Jovens brasilienses tentam unir sonho de estudar e ser jogador profissional

A seleção é rigorosa e as bolsas nunca chegam a 100%, mas quem tentou diz que vale a pena



Pedro Ladeira/Esp. CB/D.A Press


O objetivo é claro: jogar futebol profissionalmente. Com essa meta, três brasilienses decidiram buscar, em universidades americanas, a chance que as instituições brasileiras não oferecem. Se, no Brasil, o caminho para sair do amadorismo são os clubes, nos Estados Unidos, o esporte universitário é a porta de entrada para a liga profissional. E o atleta ainda recebe uma bolsa para estudar. Assim, além de poder se aperfeiçoar no esporte, o aprovado sai com diploma de uma escola estrangeira, a experiência de morar no exterior e inglês fluente.

Luiz Eduardo Junqueira, 25 anos, Leandro Caldas, 23, e Fernando Almeida, 19, estão dispostos a deixar a família e os amigos para encarar a empreitada. Embarcam no fim de julho rumo à América do Norte. Perseguir o sonho, porém, não é tão fácil quanto parece. Ser um excelente jogador de futebol aparece apenas como a primeira de uma série de requisitos no processo para conseguir a bolsa — que, é bom ressaltar, dificilmente chega a 100%. 

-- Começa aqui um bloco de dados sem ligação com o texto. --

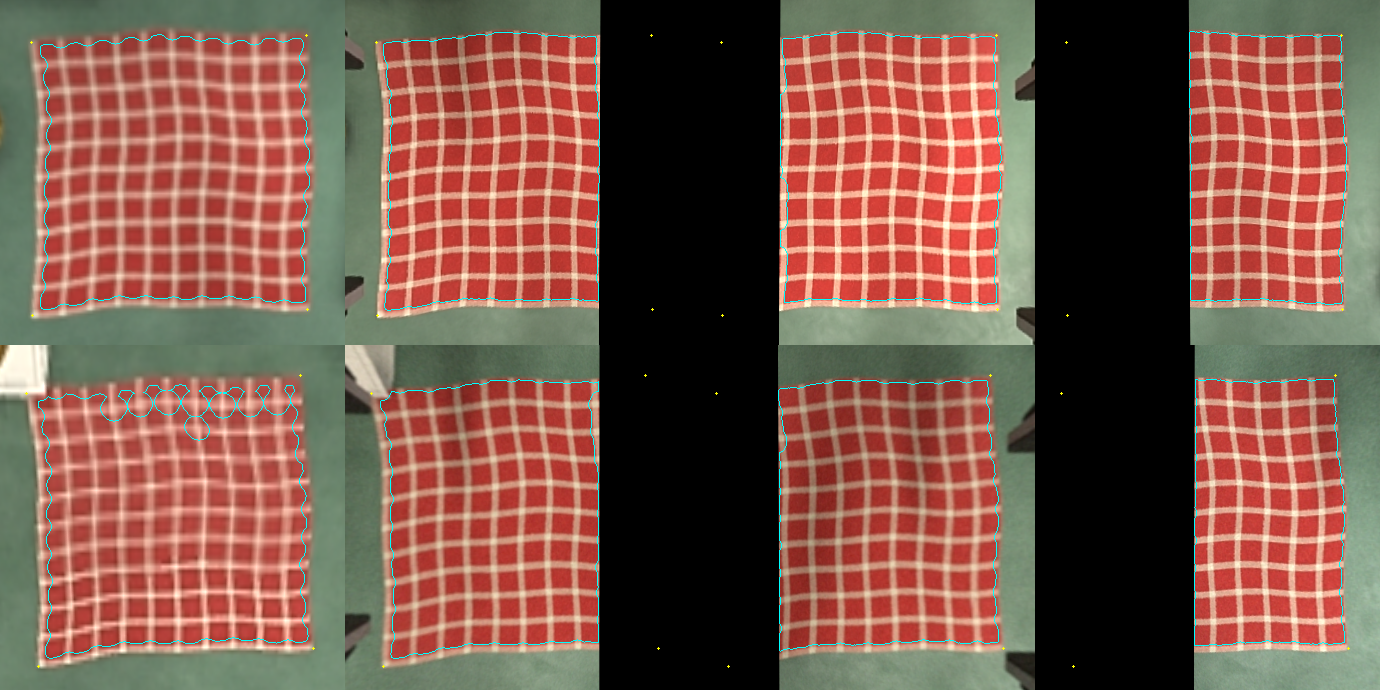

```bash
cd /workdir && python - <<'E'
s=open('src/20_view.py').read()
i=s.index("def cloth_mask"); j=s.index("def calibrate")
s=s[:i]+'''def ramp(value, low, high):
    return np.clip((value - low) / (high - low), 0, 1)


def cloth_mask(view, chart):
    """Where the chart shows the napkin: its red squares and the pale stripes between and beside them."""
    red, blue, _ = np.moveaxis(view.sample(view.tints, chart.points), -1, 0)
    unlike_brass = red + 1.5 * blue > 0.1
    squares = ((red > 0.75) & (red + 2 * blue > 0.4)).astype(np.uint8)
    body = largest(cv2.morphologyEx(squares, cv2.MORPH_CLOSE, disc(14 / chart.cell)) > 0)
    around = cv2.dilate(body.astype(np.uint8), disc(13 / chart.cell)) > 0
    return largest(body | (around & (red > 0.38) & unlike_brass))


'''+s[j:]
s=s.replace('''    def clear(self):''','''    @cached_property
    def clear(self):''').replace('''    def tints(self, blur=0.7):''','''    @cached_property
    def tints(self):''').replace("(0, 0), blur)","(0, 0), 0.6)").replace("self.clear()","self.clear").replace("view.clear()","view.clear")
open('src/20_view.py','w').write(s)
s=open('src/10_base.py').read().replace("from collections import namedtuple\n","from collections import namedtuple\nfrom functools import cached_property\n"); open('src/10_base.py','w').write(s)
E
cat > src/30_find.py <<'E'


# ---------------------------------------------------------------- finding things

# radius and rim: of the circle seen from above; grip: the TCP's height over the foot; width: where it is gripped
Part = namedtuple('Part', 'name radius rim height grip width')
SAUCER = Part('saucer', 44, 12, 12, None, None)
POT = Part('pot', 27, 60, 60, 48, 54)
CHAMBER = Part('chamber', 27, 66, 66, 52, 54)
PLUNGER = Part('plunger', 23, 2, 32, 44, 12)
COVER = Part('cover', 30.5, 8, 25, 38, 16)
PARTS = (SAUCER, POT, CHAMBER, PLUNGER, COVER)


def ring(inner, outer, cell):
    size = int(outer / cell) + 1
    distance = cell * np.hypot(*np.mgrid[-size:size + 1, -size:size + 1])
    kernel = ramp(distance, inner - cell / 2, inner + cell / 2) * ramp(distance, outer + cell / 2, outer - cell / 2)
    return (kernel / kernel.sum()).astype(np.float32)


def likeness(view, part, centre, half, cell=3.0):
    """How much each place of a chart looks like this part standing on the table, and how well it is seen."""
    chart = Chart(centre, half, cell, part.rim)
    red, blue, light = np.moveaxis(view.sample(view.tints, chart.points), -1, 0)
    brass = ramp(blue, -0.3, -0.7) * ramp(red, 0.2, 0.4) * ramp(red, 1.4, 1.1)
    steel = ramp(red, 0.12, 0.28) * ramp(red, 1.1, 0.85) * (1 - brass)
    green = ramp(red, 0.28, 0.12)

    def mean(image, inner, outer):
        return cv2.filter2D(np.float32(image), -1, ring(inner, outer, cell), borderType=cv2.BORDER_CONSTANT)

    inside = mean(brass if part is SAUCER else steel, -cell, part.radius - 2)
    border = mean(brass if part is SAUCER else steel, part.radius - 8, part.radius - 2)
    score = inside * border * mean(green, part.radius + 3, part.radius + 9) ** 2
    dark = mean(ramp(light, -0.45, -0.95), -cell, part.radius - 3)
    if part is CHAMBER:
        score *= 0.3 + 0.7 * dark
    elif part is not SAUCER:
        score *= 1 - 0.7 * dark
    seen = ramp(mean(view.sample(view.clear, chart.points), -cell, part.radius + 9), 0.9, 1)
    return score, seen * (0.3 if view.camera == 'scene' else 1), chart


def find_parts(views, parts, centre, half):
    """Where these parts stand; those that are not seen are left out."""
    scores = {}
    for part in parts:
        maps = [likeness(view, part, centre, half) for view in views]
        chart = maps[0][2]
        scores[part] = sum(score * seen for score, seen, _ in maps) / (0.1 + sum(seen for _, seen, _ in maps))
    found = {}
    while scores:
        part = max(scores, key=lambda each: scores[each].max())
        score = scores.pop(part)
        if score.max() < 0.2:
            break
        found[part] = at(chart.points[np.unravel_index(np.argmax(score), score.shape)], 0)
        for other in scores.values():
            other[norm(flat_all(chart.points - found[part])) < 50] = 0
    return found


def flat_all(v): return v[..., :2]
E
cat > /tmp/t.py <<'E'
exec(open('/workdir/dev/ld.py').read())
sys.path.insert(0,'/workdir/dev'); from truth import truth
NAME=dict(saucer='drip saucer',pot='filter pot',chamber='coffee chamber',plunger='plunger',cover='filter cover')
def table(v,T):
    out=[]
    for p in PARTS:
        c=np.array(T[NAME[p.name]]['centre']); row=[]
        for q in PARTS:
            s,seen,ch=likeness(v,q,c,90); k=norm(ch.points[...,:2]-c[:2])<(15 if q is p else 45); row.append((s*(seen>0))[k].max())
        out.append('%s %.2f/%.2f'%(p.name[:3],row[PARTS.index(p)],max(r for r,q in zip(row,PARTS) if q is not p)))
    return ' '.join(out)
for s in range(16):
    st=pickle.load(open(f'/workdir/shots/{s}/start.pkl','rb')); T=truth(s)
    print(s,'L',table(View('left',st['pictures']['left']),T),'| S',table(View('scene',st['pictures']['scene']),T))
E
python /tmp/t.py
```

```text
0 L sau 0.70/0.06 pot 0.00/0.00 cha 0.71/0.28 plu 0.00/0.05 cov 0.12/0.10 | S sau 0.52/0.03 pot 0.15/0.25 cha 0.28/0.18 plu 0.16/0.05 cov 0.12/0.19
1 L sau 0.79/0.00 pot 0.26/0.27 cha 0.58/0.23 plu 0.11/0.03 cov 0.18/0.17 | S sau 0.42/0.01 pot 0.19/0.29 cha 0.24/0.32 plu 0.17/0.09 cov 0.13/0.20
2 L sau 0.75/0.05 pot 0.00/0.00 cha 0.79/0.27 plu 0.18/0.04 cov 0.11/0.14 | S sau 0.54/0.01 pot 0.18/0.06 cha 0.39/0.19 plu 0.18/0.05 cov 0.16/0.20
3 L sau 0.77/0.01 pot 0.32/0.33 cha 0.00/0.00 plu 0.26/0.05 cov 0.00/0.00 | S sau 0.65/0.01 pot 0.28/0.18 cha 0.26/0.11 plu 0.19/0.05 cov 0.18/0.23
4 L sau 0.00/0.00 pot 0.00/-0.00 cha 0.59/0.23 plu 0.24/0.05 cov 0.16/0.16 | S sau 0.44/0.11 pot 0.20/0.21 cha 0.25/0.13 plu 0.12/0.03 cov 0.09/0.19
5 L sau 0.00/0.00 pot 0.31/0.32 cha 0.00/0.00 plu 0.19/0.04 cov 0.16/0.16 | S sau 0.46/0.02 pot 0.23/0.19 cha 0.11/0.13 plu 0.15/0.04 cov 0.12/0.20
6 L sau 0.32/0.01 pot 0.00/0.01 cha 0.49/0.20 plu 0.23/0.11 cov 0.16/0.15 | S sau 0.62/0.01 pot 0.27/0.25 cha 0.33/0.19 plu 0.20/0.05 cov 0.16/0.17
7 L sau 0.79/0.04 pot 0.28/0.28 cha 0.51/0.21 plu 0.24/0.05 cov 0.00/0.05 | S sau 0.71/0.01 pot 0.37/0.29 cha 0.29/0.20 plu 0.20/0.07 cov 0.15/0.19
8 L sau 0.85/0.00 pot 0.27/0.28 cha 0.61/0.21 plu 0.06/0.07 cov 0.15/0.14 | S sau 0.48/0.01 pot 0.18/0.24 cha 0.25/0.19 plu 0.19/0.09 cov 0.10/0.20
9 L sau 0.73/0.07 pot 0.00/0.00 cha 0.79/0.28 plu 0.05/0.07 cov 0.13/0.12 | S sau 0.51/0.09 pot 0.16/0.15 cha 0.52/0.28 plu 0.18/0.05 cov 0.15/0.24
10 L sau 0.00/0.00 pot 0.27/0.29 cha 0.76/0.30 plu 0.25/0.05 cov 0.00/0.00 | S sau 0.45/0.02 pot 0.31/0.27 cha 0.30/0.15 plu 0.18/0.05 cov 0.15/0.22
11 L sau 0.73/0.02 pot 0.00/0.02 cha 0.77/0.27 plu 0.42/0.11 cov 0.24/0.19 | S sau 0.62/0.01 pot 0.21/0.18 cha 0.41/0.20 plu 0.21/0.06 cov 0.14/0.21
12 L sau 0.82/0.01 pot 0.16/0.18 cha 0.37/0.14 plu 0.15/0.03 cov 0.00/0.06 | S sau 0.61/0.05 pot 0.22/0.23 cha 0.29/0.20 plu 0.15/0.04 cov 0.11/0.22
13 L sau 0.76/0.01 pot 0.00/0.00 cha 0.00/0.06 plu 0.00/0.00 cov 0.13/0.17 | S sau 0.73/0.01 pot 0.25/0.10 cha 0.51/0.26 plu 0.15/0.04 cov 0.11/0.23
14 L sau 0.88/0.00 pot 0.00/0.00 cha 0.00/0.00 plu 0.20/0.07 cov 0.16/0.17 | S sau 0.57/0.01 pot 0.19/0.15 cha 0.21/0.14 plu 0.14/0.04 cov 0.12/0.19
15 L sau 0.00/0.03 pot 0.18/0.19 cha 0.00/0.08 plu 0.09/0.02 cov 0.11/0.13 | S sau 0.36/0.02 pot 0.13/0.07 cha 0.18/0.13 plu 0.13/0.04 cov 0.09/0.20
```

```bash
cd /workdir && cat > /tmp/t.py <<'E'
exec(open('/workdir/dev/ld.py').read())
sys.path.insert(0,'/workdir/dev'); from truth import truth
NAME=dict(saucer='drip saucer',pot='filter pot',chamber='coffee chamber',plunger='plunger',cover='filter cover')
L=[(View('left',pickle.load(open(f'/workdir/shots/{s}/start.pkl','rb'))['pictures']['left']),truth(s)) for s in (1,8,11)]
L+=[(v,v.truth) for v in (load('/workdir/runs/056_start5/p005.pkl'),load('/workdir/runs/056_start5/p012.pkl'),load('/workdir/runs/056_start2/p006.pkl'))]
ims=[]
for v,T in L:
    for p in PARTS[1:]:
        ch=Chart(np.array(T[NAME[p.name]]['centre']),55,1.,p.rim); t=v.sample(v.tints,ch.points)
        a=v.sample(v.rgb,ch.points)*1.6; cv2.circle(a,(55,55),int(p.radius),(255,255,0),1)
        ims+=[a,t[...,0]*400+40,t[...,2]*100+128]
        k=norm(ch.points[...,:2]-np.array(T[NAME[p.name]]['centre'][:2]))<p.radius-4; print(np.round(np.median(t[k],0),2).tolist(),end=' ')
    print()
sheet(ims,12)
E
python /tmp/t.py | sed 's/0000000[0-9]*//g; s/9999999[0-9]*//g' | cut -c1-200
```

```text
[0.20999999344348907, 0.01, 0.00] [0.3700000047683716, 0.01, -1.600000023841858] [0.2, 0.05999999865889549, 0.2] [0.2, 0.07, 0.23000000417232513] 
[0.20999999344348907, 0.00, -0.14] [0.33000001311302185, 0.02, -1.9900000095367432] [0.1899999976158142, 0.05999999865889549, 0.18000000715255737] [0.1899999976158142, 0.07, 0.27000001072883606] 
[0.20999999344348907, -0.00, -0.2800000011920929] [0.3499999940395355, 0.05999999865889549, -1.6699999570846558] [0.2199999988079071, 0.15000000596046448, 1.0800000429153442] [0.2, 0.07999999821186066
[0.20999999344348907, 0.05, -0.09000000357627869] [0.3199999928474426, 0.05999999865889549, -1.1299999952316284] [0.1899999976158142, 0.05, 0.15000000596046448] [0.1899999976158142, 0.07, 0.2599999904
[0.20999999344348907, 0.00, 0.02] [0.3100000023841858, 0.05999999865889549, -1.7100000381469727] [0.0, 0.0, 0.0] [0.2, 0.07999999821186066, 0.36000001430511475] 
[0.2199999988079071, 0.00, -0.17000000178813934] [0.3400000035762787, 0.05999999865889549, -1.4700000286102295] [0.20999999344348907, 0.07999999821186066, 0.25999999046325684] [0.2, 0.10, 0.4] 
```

Mas qualquer ajuda serve nesses casos, até porque a média de gastos anuais de um atleta com a universidade é de US$ 18 mil, ou R$ 31 mil. O nível de proficiência em inglês, o visto de estudante e a documentação escolar brasileira, traduzida para o inglês, são outras exigências que demandam tempo e fisgam o bolso dos atletas.

O processo é tão longo que Luiz Eduardo, ex-jogador do CFZ, já desistiu uma vez. “É muita burocracia, desanima”, conta. A admissão leva em torno de seis meses, sem contar a fase de testes e idas aos Estados Unidos. Ele, por exemplo, só conseguiu uma vaga após aparecer pessoalmente nas universidades. Deu certo. Recebeu três propostas e optou pela Kean University, que disputa a NCAA, liga universitária americana dedicada aos atletas com melhor nível técnico.

Lá, o rapaz terá bolsa de 60%, moradia e alimentação por conta da escola. “Eu não sei o que vou conseguir, até porque já estou na idade limite para jogar, mas, se não der certo, volto com um diploma de uma universidade muito boa”, considera. Assim como para Luiz Eduardo, a prioridade de Fernando Almeida é se tornar profissional. O rapaz, que já passou pelo Gama, quer aproveitar que ainda está novo e cheio de disposição: “Aqui no Brasil, as oportunidades até surgem, mas lá, acredito que terei mais chances”. Ele vai estudar administração na Buduque College, em Iowa, também com bolsa de 60%.

Outras prioridades

Leandro Caldas até pensa em se tornar profissional, mas não iria para os Estados Unidos se não fosse pela oportunidade de estudar. Já formado em ciência da computação, está em busca da segunda graduação. Vai cursar administração na Briarcliffe College, em Nova York. “Na minha casa, a prioridade sempre foi o estudo, mesmo meus pais me apoiando a jogar futebol”, ressalta. Ele já está pensando em estender a temporada fora para fazer um MBA. “O futebol vai financiar o que quero”, acredita.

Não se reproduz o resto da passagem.